A home Linux server? $1200?

ExtremeTech has an article about building a home Linux server. They’re recommending high-end P4s for the task. And I say, get real.
If what you want is a simple file/print server, anything that’ll take a 100-megabit NIC and has room for some good-sized hard drives will do great. You want a machine that’s running its PCI bus at 33 MHz, so a Pentium-133 is a better server than a Pentium-120, or, believe it or not, a Pentium-150. If the machine is marginal, get something other than an $8 D-Link 10/100 card or another card with the RealTek 8139 chipset. A pricier 3Com or Intel card will conserve CPU cycles for you.

Remember, too, that Linux doesn’t use the BIOS, so if a machine refuses to recognize that 200-gig hard drive you just bought, set the drive type to “none” in the BIOS and keep another, smaller drive in the system to boot from. Linux will pick up the monster drive and use it.

SCSI is much better for servers than IDE, but when two or three people (or one person) will be using it, the only advantage SCSI really offers is being better-built.
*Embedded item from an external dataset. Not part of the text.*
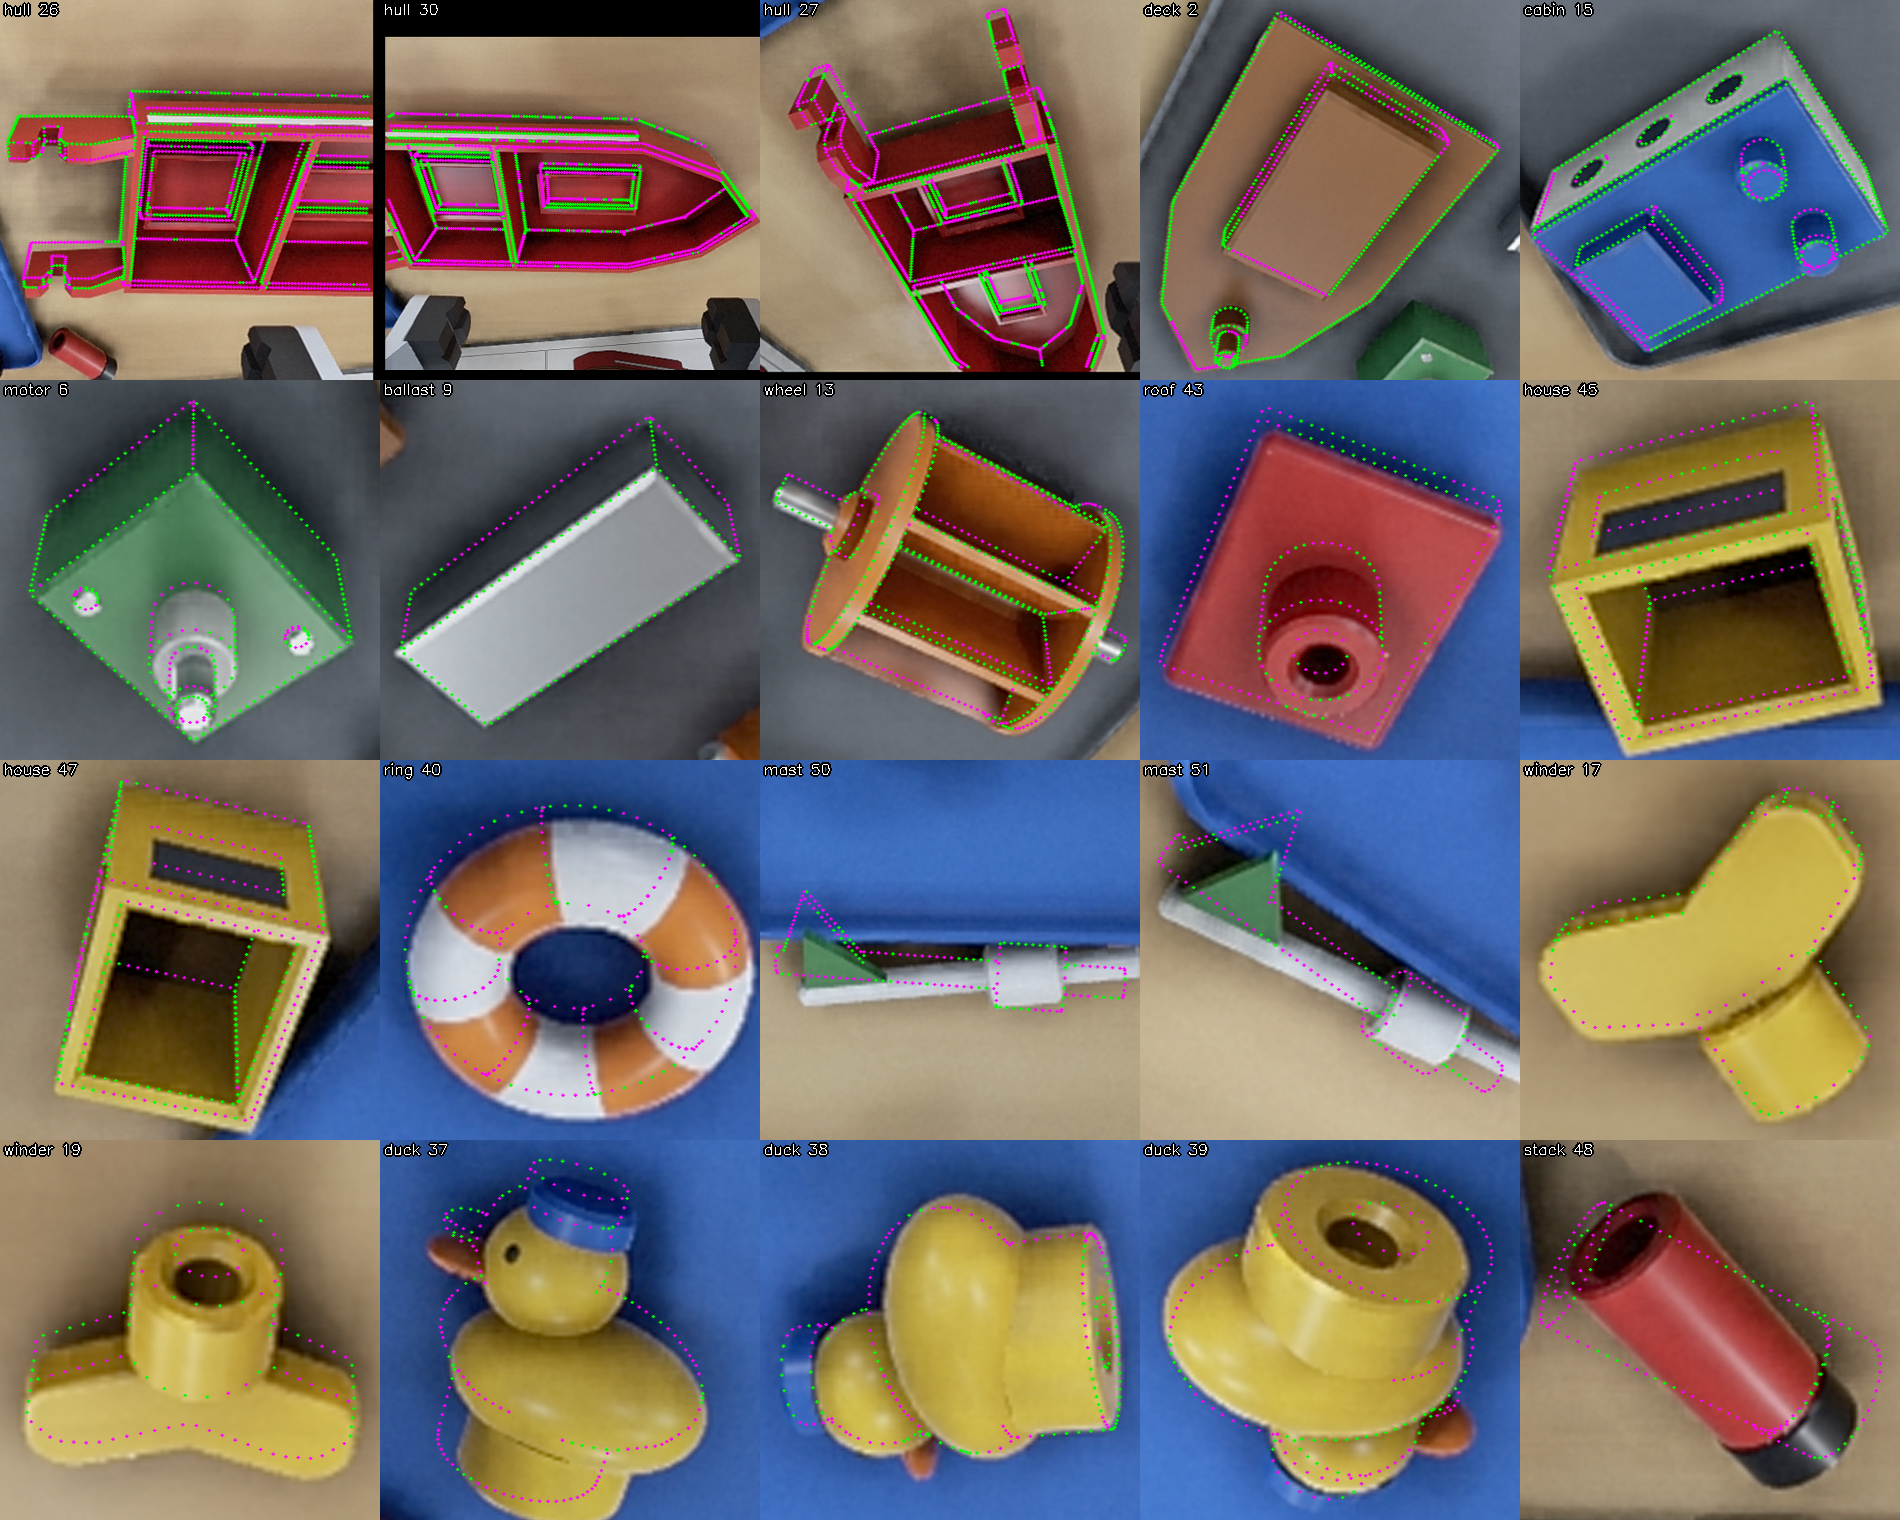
And the video recommendations in the article are absolutely ridiculous. You don’t need a GeForce 4MX 420. Dig around in your parts closet and find that 1-meg PCI video card you bought back in 1995 and haven’t used in five years. We’re talking a system that’s going to be using text mode. Or buy the very cheapest OEM AGP video card you can find to save a PCI slot for something useful–last time I looked, Newegg.com had a cheap AGP card based on an old ATI chipset for 18 bucks.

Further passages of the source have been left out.